CVE-2024-50278 is a vulnerability identified in the Linux kernel's device-mapper (dm) cache subsystem. The flaw arises from a potential out-of-bounds memory access during the first resume operation of the cache table when the fast device backing the cache is unexpectedly expanded. Specifically, the cache subsystem maintains in-core data structures that represent the cache table size and layout. When the fast device is expanded before the first resume, the cache table must be reloaded to allocate new data structures that fit the increased size. However, the existing check in the cache_preresume function, which verifies size consistency, is not performed during this initial resume. This omission leads to a mismatch between the in-core data structures and the actual device size, causing out-of-bounds access when the cache subsystem attempts to access or update the dirty bitset and hint arrays. The vulnerability can be reproduced by creating specific device-mapper linear devices, loading a cache table, expanding the fast device size before resuming the cache, and then suspending the cache. This sequence triggers the out-of-bounds access, which has been detected by Kernel Address Sanitizer (KASAN) as a vmalloc-out-of-bounds read. The root cause is a missing size validation on the first resume, which has been addressed by adding a check to ensure the in-core data structures are properly sized before resuming the cache. This vulnerability is significant because it can lead to memory corruption within the kernel space, potentially causing system instability, crashes (kernel panic), or enabling an attacker to execute arbitrary code with kernel privileges if exploited. The vulnerability affects Linux kernel versions identified by the provided commit hash (f494a9c6b1b6dd9a9f21bbb75d9210d478eeb498) and likely other versions containing the same dm cache implementation prior to the fix. No known exploits are reported in the wild as of the publication date (November 19, 2024).

For European organizations, this vulnerability poses a critical risk primarily to systems running Linux kernels with the affected device-mapper cache implementation. The device-mapper is widely used in enterprise Linux distributions for managing logical volumes, caching, and storage optimization. Organizations relying on Linux servers for critical infrastructure, cloud services, data centers, or embedded systems could experience kernel crashes or potential privilege escalation if attackers exploit this flaw. The out-of-bounds access could be leveraged to corrupt kernel memory, leading to denial of service or potentially arbitrary code execution with root privileges. This is particularly concerning for sectors with high reliance on Linux-based infrastructure such as finance, telecommunications, government, and critical manufacturing. The vulnerability requires local access to the system to trigger the specific device-mapper commands, which somewhat limits remote exploitation but does not eliminate risk from insider threats or compromised accounts.
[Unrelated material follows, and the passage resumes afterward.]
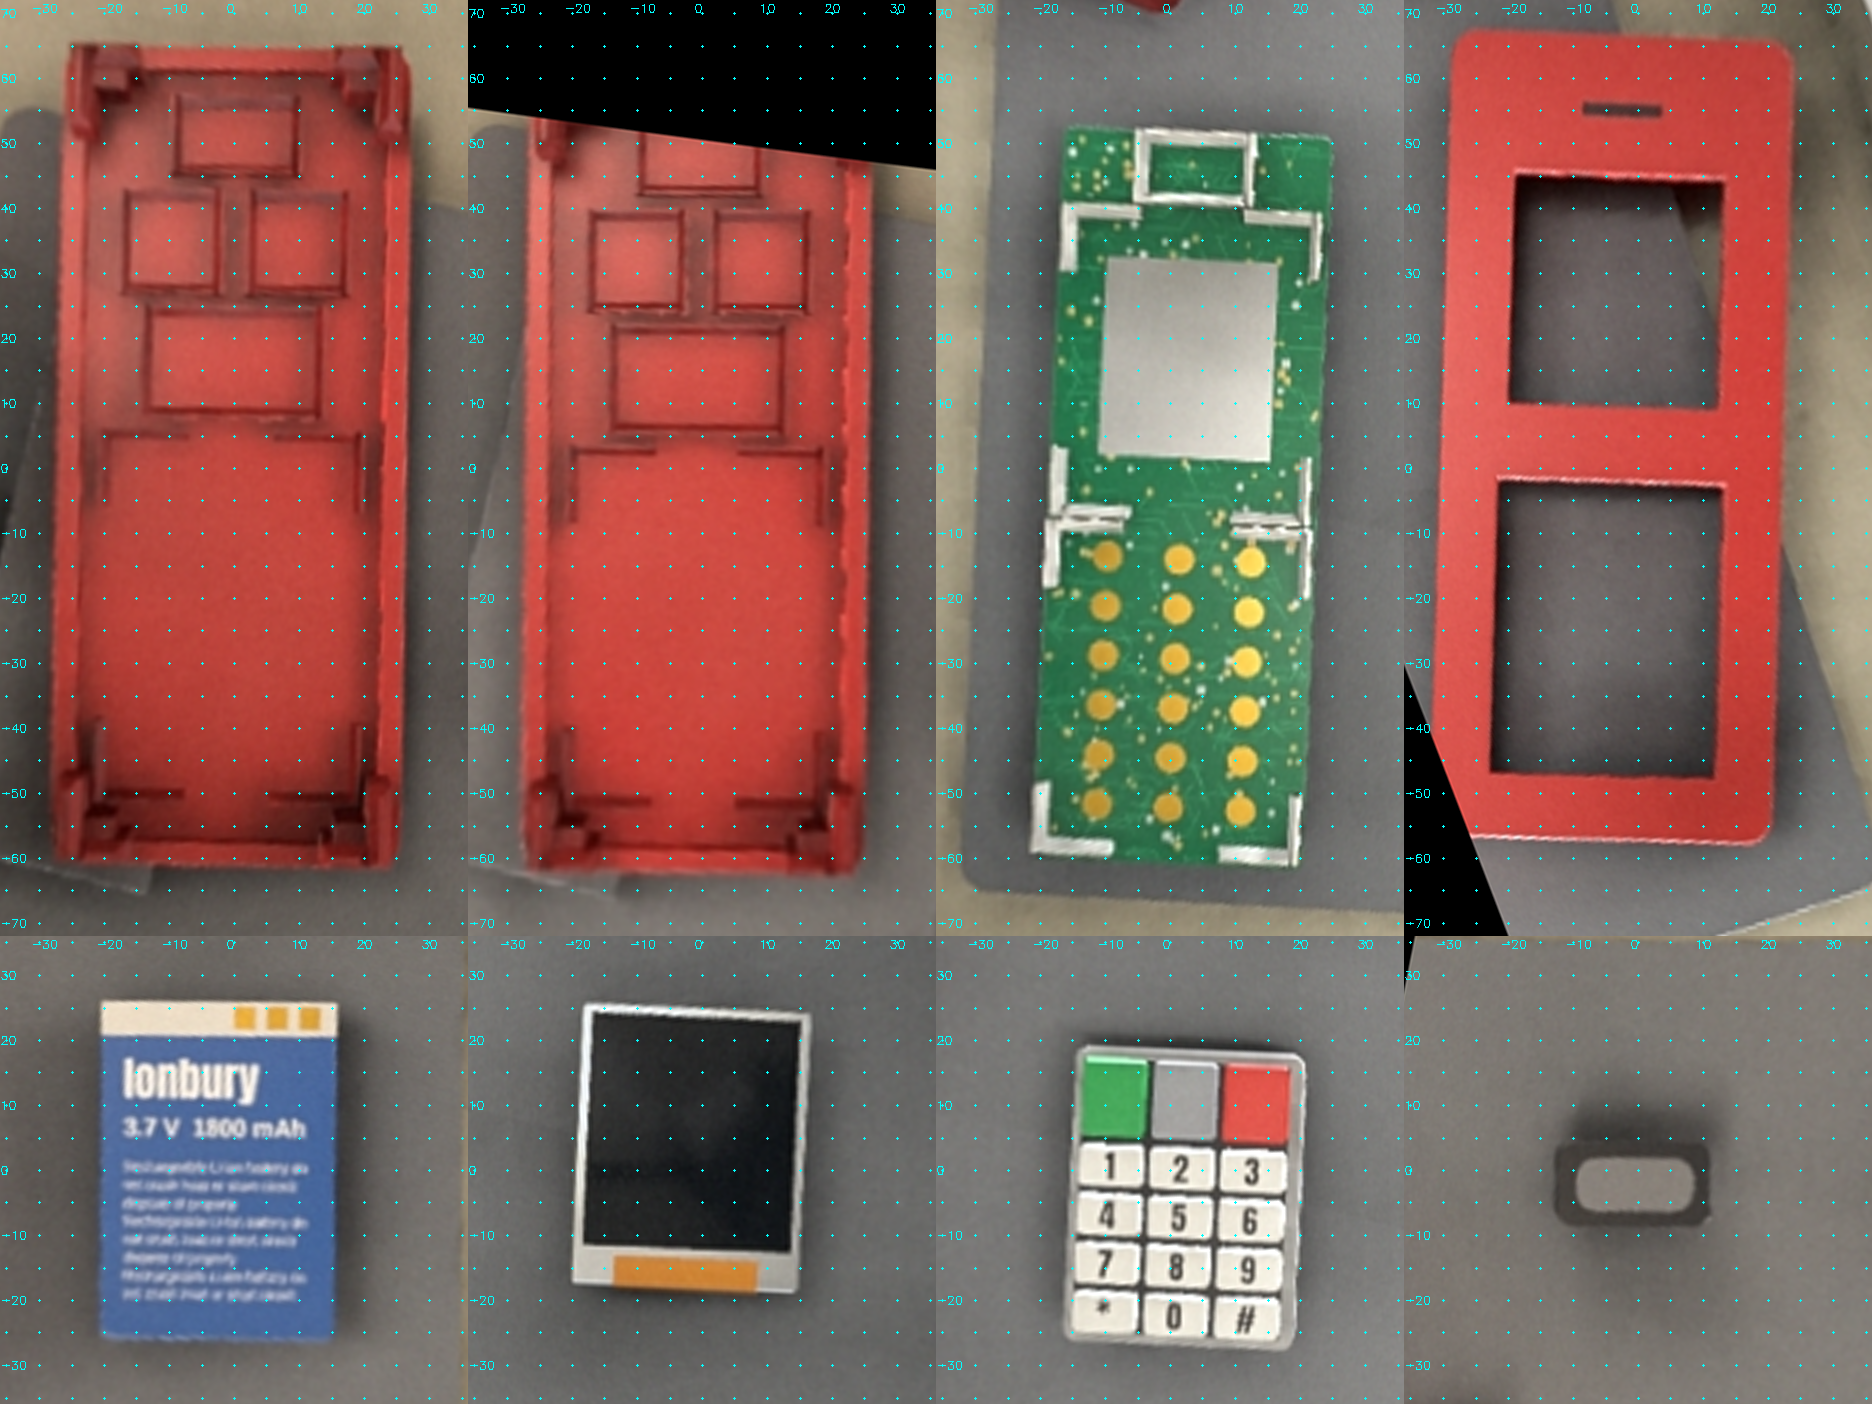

Additionally, automated attack tools or malware could exploit this vulnerability to escalate privileges or destabilize systems. The lack of known exploits currently provides a window for mitigation, but the severity of the flaw demands prompt patching to prevent future exploitation. The impact on confidentiality, integrity, and availability is high due to the kernel-level nature of the vulnerability.

European organizations should implement the following specific mitigation steps: 1) Identify and inventory Linux systems using device-mapper cache functionality, especially those running kernel versions prior to the fix commit. 2) Apply the official Linux kernel patches that address CVE-2024-50278 as soon as they become available from trusted sources or Linux distribution vendors. 3) If immediate patching is not feasible, restrict access to device-mapper management tools (e.g., dmsetup) to trusted administrators only, minimizing the risk of unauthorized local exploitation. 4) Monitor system logs and kernel messages for suspicious device-mapper activity or kernel warnings related to cache resume/suspend operations. 5) Employ kernel hardening techniques such as Kernel Address Sanitizer (KASAN) in test environments to detect similar memory issues proactively. 6) Conduct regular security audits and vulnerability scans focusing on kernel and storage subsystem components. 7) Educate system administrators about the risks of device-mapper misuse and ensure strict access controls on systems with critical workloads. These measures go beyond generic advice by focusing on the specific subsystem and operational context of the vulnerability.